We started making out and the sneaky little kid had his hands up my shirt almost immediately, not that I minded. Not long had passed and we heard screams coming from outside. Someone had been stabbed! That’s right, stabbed! What the hell was going on? Everyone was scattering like an ant hill on fire. Charlie grabbed my hand and we escaped out the side door and went to hide in the garden of the neighbouring yard. Oddly, we weren’t even focused on the chaos that was happening, not even when the cop sirens and lights appeared. We just pulled each others’ jeans down around our ankles and started having sex right there in the garden, on the uncomfortable landing of a 4-stepped cobblestone path.

It was awful; absolutely, outrageously awful. He had the smallest penis I had ever seen! Size isn’t usually an issue...but to an extent. Christ! Then the logical part of me piped in, “What did I expect? It’s bloody Charlie Brown! He could fit in my pocket.” Maybe I hoped he was packing something awesomely disproportionate to the rest of his tiny body; I was wrong. Anyway, it was over fairly quickly as well, which was fine with me, since I couldn’t feel anything anyway.

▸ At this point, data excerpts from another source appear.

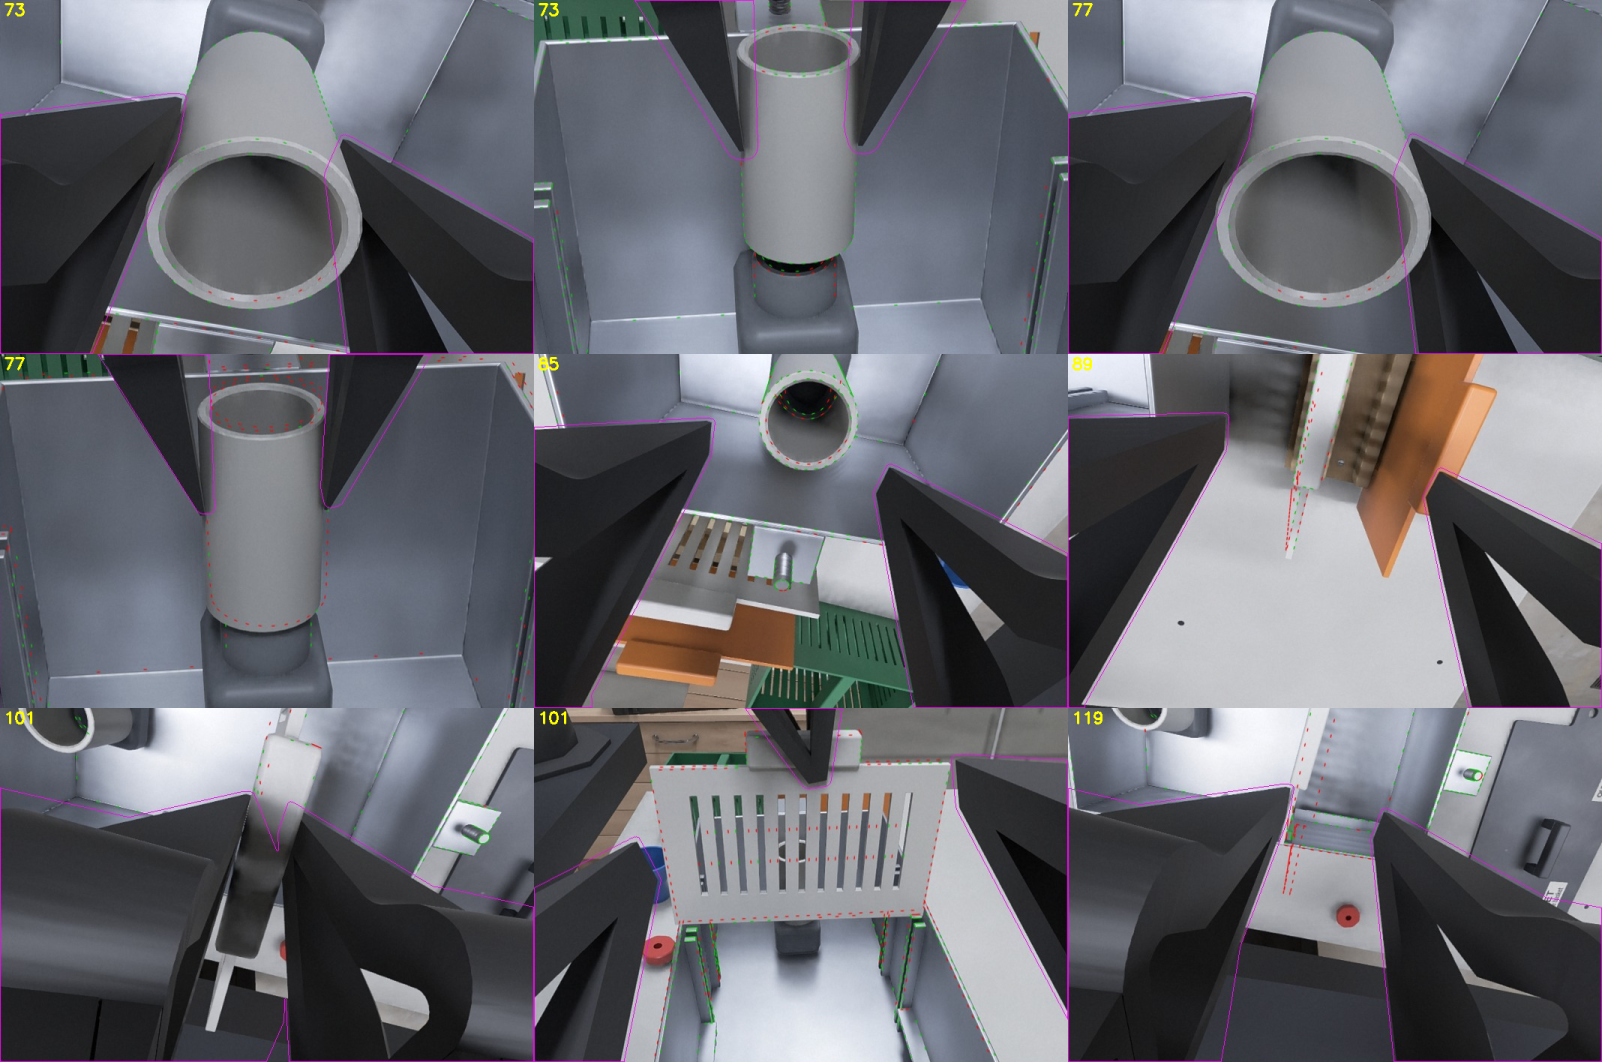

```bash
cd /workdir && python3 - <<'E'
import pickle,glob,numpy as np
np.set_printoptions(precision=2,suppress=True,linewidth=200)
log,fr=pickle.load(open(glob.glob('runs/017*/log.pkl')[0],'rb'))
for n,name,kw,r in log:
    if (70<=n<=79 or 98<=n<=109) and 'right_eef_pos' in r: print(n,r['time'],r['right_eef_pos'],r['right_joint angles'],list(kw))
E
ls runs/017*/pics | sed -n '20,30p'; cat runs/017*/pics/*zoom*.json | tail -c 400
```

There were many mornings after a substantial drinking session that I thought to myself through a throbbing hangover, “What did I do? And, why the hell did I do that?” This time was even more bizarre than others because that next morning I had to add to my myriad of embarrassing questions, “Did I just fuck Charlie Brown?” Yes; yes I did. Good grief!

11 comments:

  1. okay...with a title like that, I couldn't NOT read. And I wasn't disappointed! But I gotta ask...how long before you could laugh about it?

    ReplyDelete
  2. LOL. At least a couple years. I think I tried to block it out for a while... but as you can tell, blocking out isn't my forte. ha!

    ReplyDelete
  3. Well, well, well...

    Said party was infact at my house. My dad was going to be away and one of my girlfriends was about to head to Germany on exchange, so why not; Open House Party!!!
    There were actually only people from our school there, but there were probably about 600 people at our school and pretty much all of them were there!

    It was a pretty big house and it was PACKED! I remember having to fight my way inside through all the people.

    And it must have been the night for strange hook-ups, as that night I kissed 'the Frog Prince'- just a random pash in the kitchen, walking up the driveway I saw Pab walking towards me and we stopped for a random driveway pash and then later on I ended up kissing a guy a year above us, Richard, who there is no way I would've, could've ever found him attractive!! Alcohol!!!

    I did manage to keep the multitude of police from calling my dad!! However one kid decided to kick a window to jump out of when the cops showed up,and there were cigarette burns in the carpet and furniture so dad found out, luckily I only got grounded for a month! xxo B

    ReplyDelete
  4. Hahaha... I didn't know about your pash with the 'Frog Prince'. And yes, there were LOADS of people there... it was crazy!

    ReplyDelete
  5. Well, we've all been there with the inappropriate hookup - I remember once pashing a very short guy who kept telling me 'we're all the same size in the dark'... er, no you're not. But Charlie Brown? You said it - good grief!

    ReplyDelete
  6. Ahh.. and also "we're all the same size lying down" eww! hahaha. Thanks for checking out my blog. :)

    ReplyDelete
  7. I am your new follower from the blog hop. Please come on by and join my super hop. You will get traffic to your twitter and facebook. Have a great day!
    Crystal
    http://inspirationinnovation.blogspot.com

    ReplyDelete
  8. lolololol~Stopping by from Blog Hop~ Brings back some good, Okay maybe not so good....college memories!Take care~amy

    ReplyDelete
  9. Hi, I found you through one of the Monday blog hops! I am now following you and I really look forward to browsing your site more! I hope you have a good week!

    http://caseysgoodlife.com

    ReplyDelete
  10. Two words - Beer Goggles :D

    ReplyDelete
  11. Good grief? HAHAHA excellent reference.

    ReplyDelete

Note: Only a member of this blog may post a comment.